Ethan: Wow. Well, if Open AI didn't give it to you on the playground, you better hurry before rate limits hit you.
But super cool. Yeah, Conner?
Conner: Yeah, I saw Perplexity of course, we're always big fans. Perplexity their whole copilot, search everything. Very well built platform. But yeah, they made a demo with Llama 7B chat and it's very fast. It's like ly fast. Like as soon as you hit enter, boom, spits out an entire massive paragraph.
Um, but part of that I did notice llama like. Maybe it's just a fine tuning of the chat. Maybe it's just this implementation by perplexity, but llama like rambles on a lot and you, even if you tell it to talk less, it'll continue doing that. So it's interesting.

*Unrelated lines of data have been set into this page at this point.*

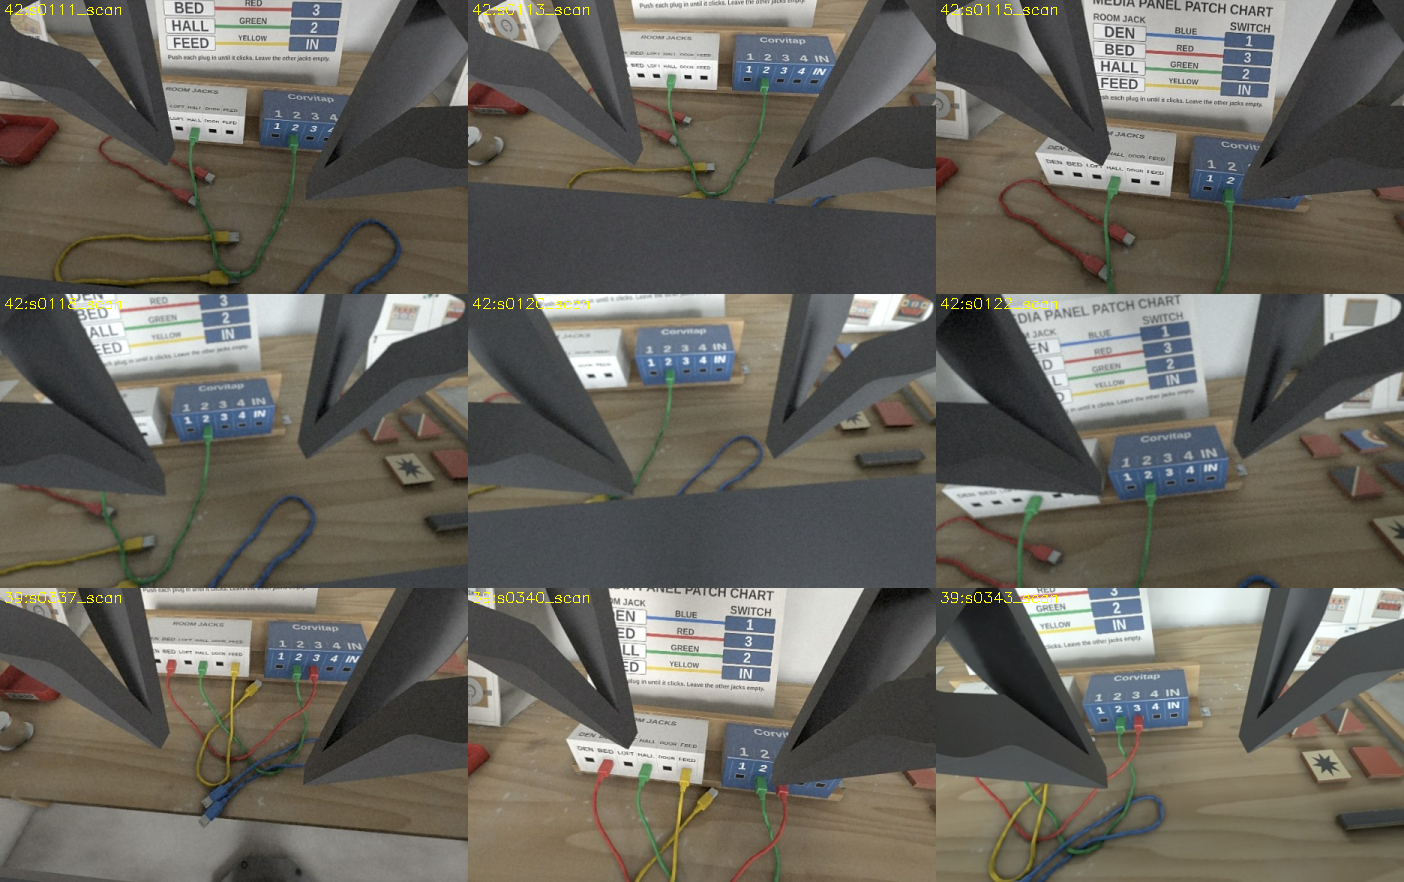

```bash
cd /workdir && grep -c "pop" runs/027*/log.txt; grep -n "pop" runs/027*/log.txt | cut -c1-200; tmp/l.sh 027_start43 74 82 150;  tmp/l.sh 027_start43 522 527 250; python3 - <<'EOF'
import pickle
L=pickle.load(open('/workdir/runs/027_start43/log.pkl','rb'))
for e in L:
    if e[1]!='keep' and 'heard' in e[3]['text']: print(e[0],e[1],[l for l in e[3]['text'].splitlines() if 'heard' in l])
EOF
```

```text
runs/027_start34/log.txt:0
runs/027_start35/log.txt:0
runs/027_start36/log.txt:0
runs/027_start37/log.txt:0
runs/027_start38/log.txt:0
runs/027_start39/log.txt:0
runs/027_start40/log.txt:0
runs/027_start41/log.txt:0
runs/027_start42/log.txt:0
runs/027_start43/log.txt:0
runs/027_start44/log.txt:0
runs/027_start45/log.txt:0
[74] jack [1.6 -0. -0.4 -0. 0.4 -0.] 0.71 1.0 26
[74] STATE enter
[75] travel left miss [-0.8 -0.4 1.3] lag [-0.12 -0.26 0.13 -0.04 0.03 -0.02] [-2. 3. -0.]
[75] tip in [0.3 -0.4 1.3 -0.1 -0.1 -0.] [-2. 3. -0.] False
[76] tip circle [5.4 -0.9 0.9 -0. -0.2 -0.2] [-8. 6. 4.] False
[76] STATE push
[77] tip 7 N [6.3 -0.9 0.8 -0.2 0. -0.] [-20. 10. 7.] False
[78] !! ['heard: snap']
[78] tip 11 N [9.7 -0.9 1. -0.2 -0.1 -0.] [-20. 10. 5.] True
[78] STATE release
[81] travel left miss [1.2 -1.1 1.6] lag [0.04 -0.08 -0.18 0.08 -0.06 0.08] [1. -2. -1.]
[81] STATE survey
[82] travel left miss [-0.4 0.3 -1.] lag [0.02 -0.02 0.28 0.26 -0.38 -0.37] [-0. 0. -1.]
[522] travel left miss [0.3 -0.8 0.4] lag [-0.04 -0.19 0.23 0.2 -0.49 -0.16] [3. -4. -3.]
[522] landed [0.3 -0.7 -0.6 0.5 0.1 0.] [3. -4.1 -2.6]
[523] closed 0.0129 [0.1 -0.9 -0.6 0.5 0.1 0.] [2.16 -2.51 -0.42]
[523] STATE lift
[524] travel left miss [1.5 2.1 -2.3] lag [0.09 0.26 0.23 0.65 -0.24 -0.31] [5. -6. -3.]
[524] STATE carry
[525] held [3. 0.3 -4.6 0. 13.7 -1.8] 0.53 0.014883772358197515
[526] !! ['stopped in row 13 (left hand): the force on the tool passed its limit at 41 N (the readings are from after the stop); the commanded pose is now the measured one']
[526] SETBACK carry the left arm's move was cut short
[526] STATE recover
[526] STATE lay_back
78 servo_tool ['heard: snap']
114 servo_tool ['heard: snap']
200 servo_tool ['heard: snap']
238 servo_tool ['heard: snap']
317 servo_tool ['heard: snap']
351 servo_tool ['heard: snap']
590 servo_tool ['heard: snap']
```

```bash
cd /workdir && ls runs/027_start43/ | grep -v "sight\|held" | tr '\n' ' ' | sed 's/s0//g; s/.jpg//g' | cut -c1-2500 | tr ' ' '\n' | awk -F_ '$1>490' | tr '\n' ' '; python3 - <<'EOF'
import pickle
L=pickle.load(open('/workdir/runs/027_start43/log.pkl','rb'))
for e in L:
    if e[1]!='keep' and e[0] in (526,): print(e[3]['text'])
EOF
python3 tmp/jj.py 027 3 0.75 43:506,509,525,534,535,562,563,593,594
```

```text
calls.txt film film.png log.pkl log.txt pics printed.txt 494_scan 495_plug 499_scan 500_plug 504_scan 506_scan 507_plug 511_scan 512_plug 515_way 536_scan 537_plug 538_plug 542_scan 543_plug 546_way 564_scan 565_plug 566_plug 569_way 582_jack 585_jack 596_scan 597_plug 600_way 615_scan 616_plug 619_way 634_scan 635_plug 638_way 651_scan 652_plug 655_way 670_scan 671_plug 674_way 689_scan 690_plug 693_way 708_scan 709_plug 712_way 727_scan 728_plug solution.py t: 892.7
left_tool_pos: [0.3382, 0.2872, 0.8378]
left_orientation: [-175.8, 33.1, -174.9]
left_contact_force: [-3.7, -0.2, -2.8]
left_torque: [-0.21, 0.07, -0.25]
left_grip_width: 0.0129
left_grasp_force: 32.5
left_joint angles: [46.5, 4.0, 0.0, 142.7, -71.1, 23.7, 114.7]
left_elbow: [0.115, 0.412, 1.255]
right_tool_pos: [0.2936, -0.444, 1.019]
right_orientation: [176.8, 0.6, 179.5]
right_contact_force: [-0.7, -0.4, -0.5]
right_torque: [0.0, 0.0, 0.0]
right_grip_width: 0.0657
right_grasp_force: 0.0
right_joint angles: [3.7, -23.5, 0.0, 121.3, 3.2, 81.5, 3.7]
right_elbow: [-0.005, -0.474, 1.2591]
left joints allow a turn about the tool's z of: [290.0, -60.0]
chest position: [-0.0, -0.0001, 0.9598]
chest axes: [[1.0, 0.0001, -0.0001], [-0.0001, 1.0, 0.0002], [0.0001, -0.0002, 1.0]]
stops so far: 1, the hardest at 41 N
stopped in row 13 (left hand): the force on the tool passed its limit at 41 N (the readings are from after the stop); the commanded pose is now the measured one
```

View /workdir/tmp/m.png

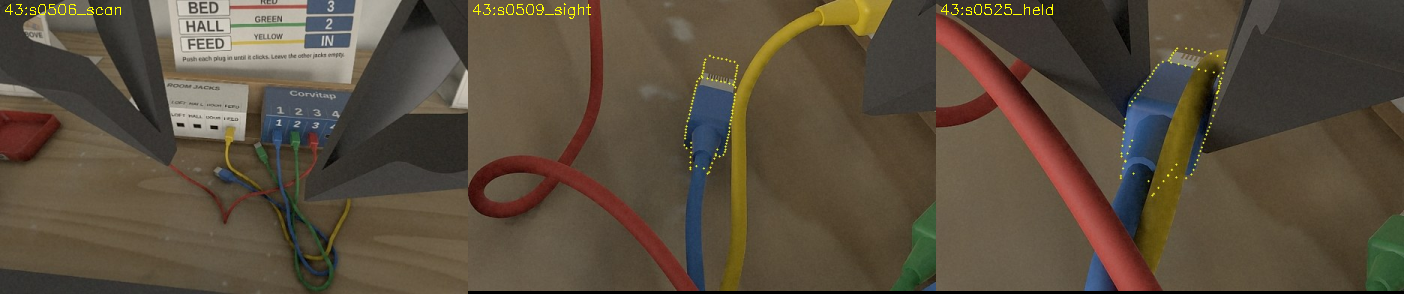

Ethan: Super cool. Yeah, I saw a, a really cool tweet from Justin Alvey.
He jailbroke a Google Home mini and pretty much was able to connect it to the cloud, but their own LLM put a new voice on it and it kind of paints you the picture of, you have these big companies, shipping Siri, you have this big company shipping Google Assistant. They're also monotone. They're all the same.
What does the world look like if people have differentiated versions? So really cool hack he put together. I think he replaced the whole PCB as well.
Farb: I was gonna say it's a little bit more than a jailbreak there. Exactly. Replaced
Ethan: pcb. Yeah. Yeah. He put some real work into it and got a well-deserved viral tweet out of it.
Um, so super cool to him. We'll link it below, check it out. But as always, thank you guys for tuning into AI Daily and we will see you again tomorrow.